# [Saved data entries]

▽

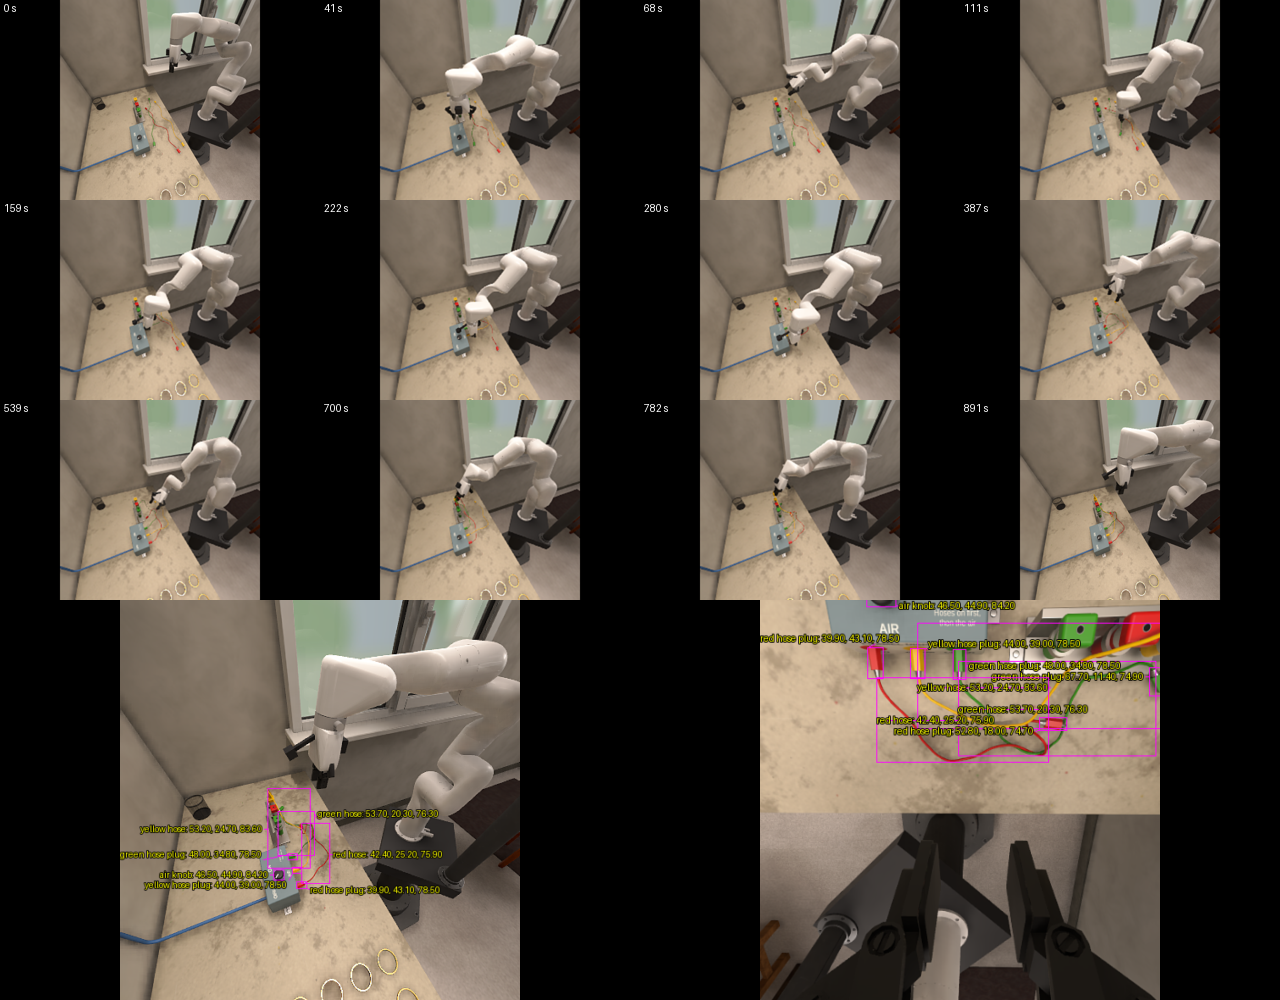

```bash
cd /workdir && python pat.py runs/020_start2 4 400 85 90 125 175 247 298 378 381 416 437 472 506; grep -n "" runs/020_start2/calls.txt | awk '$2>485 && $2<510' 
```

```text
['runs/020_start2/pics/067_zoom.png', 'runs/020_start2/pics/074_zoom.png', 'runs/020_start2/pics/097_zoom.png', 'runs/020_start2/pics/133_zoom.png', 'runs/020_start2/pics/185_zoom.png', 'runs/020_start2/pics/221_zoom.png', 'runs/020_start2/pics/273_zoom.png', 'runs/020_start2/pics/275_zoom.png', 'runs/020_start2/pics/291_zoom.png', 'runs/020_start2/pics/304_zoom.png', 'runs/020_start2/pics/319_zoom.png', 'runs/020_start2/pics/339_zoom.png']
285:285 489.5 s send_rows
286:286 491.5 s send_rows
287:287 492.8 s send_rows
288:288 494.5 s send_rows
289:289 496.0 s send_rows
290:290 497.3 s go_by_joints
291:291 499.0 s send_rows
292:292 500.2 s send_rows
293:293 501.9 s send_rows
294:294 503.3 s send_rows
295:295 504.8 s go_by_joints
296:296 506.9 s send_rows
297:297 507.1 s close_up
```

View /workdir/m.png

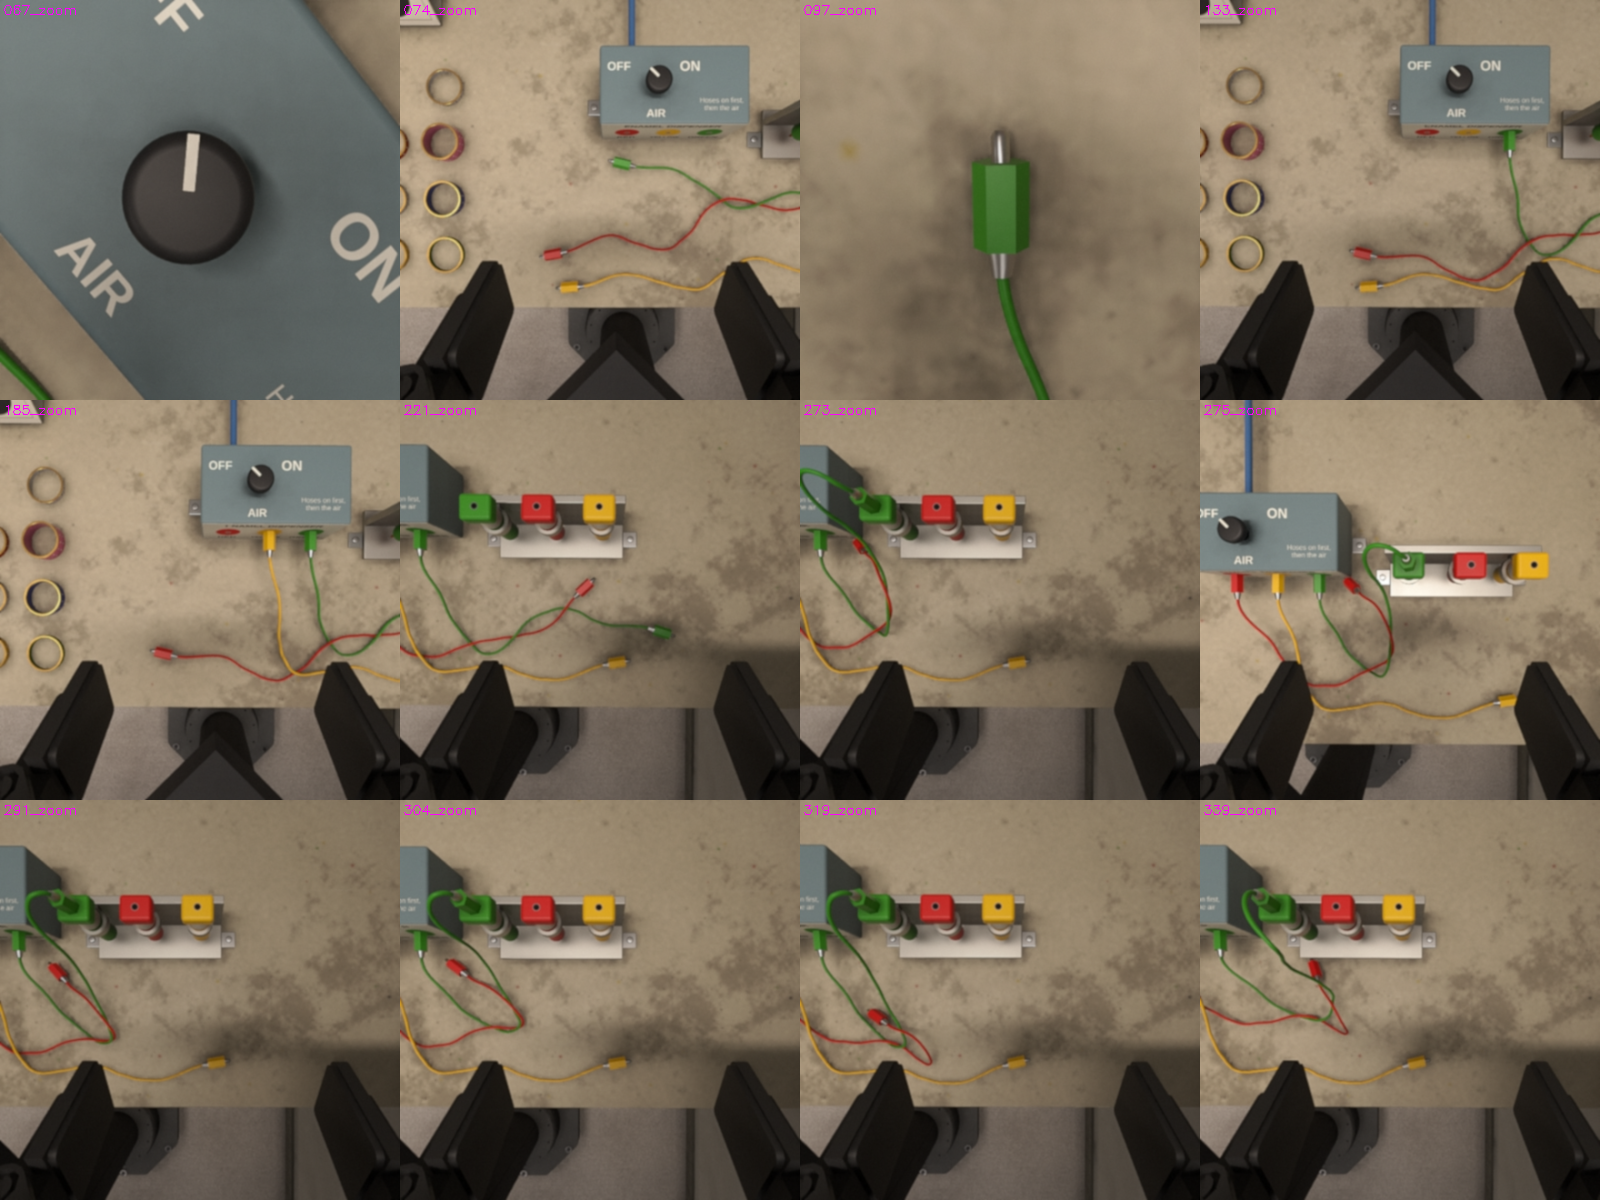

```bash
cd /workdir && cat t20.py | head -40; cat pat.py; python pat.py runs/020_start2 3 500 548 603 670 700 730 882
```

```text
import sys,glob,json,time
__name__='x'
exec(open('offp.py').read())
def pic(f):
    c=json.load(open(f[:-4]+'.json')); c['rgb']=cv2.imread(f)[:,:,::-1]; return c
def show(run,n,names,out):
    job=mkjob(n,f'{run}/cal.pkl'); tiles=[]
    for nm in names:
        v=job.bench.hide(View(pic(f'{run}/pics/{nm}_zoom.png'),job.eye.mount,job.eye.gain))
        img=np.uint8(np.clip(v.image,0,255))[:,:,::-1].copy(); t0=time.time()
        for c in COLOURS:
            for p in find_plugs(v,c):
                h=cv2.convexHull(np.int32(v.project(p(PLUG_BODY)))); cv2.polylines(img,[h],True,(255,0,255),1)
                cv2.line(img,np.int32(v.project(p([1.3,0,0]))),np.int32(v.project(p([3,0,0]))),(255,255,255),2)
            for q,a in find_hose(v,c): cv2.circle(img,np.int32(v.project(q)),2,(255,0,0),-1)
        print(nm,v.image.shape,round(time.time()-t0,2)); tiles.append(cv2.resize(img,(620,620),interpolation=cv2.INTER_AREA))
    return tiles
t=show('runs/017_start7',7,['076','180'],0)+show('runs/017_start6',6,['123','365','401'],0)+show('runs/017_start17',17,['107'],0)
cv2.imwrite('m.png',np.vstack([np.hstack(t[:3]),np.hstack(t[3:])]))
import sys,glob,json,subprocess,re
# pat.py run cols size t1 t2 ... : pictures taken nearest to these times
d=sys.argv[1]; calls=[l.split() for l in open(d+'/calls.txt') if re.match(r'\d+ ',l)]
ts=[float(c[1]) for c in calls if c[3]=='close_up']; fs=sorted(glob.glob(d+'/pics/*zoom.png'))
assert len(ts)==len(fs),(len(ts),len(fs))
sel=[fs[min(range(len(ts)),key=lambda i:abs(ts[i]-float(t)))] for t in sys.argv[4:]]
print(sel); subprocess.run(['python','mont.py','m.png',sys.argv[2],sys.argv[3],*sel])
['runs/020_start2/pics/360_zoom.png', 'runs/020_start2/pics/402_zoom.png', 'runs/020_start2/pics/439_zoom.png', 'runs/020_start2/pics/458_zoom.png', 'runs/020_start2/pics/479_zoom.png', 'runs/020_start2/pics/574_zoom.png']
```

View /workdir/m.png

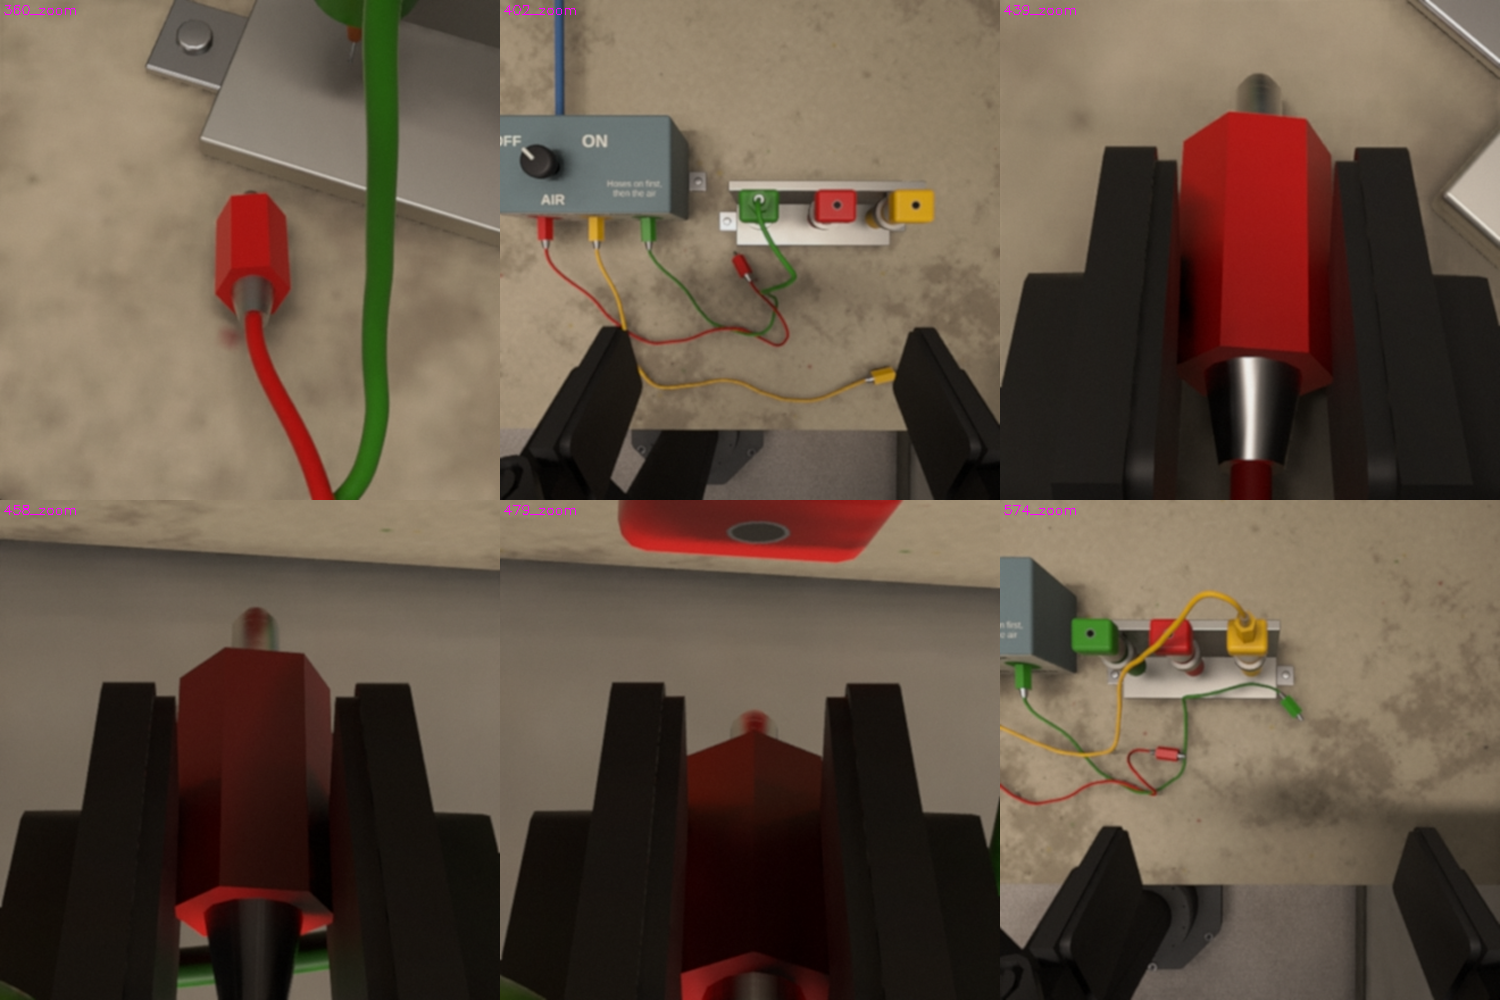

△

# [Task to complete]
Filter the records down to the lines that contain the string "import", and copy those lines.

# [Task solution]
import sys,glob,json,time
import sys,glob,json,subprocess,re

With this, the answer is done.